Pria Tewas Gantung Diri di Rumah Pacar

( kata)
Pria Tewas Gantung Diri di Rumah Pacar
Ilustrasi. Foto: Google Images


Bandar Lampung (Lampost.co): Seorang pria ditemukan tewas dalam keadaan gantung diri, Minggu, 26 Januari 2020, sekitar pukul 22.15 WIB, di rumah yang terletak di Jalan H. Komarudin, Kampung Madiun, No. 26 RT 17 Lk. II, Kelurahan Rajabasa Raya, Kecamatan Rajabasa.

Pria itu bernama Deni Nopriyanto, 20, warga Jalan harimau, Kelurahan Sidodadi, Kedaton, Bandar Lampung. Korban ditemukan dalam keadaan sudah tidak bernyawa tergantung di kusen pintu dengan tali tambang berwarna kuning. Korban mengenakan kemeja motif kotak berwarna hijau dan celana jeans biru.

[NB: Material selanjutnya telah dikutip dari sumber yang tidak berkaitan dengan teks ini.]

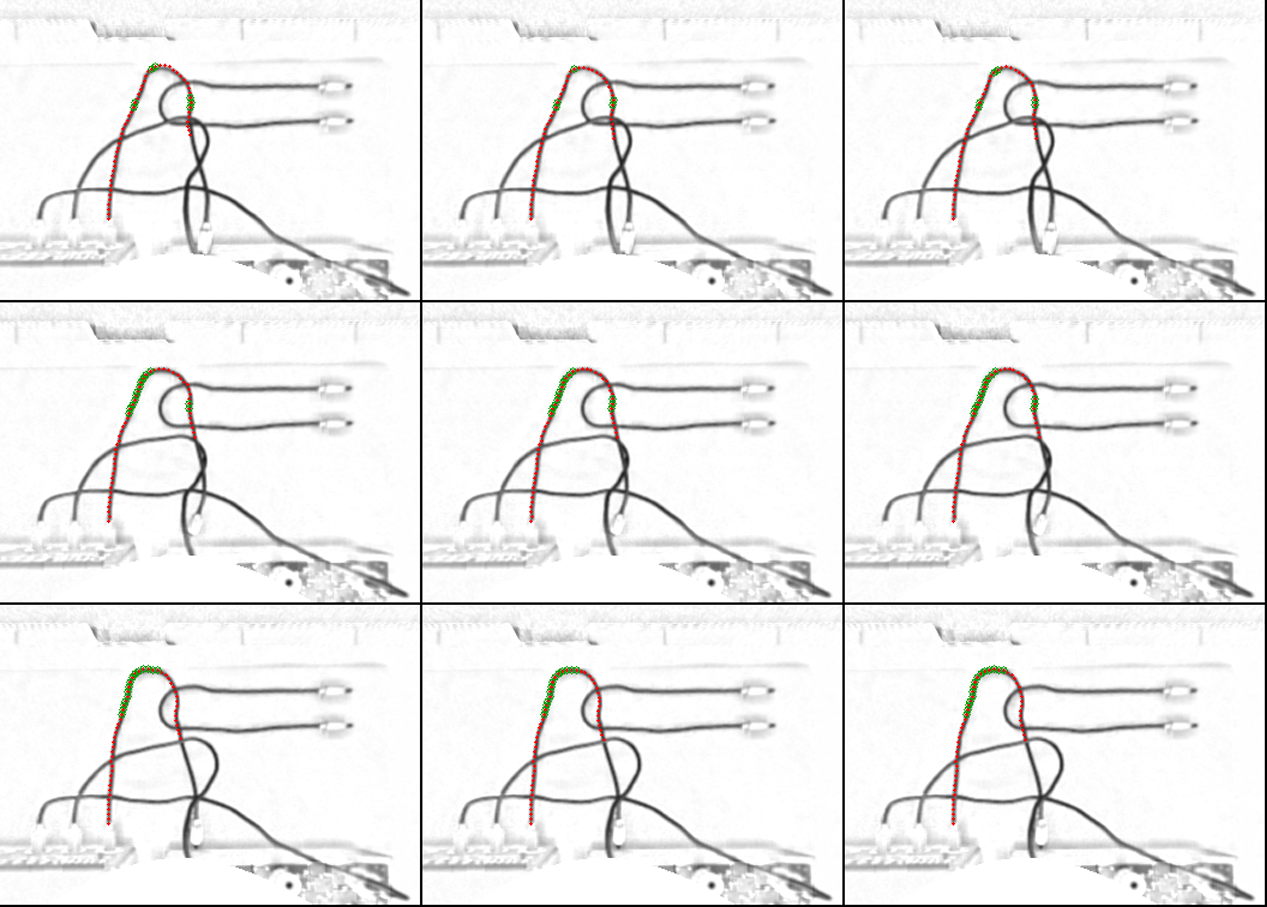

Ketua RT setempat Salidin membenarkan hal tersebut. Ia memaparkan rumah tersebut milik Dewi yang memiliki adik bernama Sisi Asri Utami yang berpacaran dengan korban.

"Kami dapat info dari yang punya rumah, kalau ada orang tergantung. Dia emang pacaran sama Sisi. Dia (korban) bisa masuk ke rumah, karena dia juga punya kunci," ujarnya saat dikonfirmasi Lampost.co, Senin, 27 Januari 2020.

Ia tak mengetahui secara pasti penyebab korban nekat gantung diri, namun informasi yang beredar diduga adanya rasa cemburu antara korban ke pacarnya, jadi penyebab Deni mengakhiri hidupnya.

"Waktu itu , nformasinya pacarnya lagi di Kalianda, jadi enggak dirumah itu. Terkait hubungannya lebih detil saya enggak tahu," katanya.

Sementara informasi yang didapat Lampost.co, awalnya korban datang ke rumah tersebut pada Minggu sekitar pukul 17.00 WIB, dengan menaiki sepeda motor jenis Yamaha Mio Hitam BD-3097-GM.

Korban mencari pacarnya, namun hanya bertemu dengan adik korban bernama Al Shifa.

Lalu korban yang diketahui berstatus duda tersebut masuk ke kamar pacarnya. Kemudian, sekitar pukul 22.00, Al Shifa sudah melihat korban dalam keadaan tergantung. Diduga korban sempat menelpon pacarnya sebelum mengakhiri hidupnya.

Kapolsek Kedaton Kompol Daud membenarkan hal tersebut. Sayangnya ia tak mau memaparkan motif kematian korban secara rinci.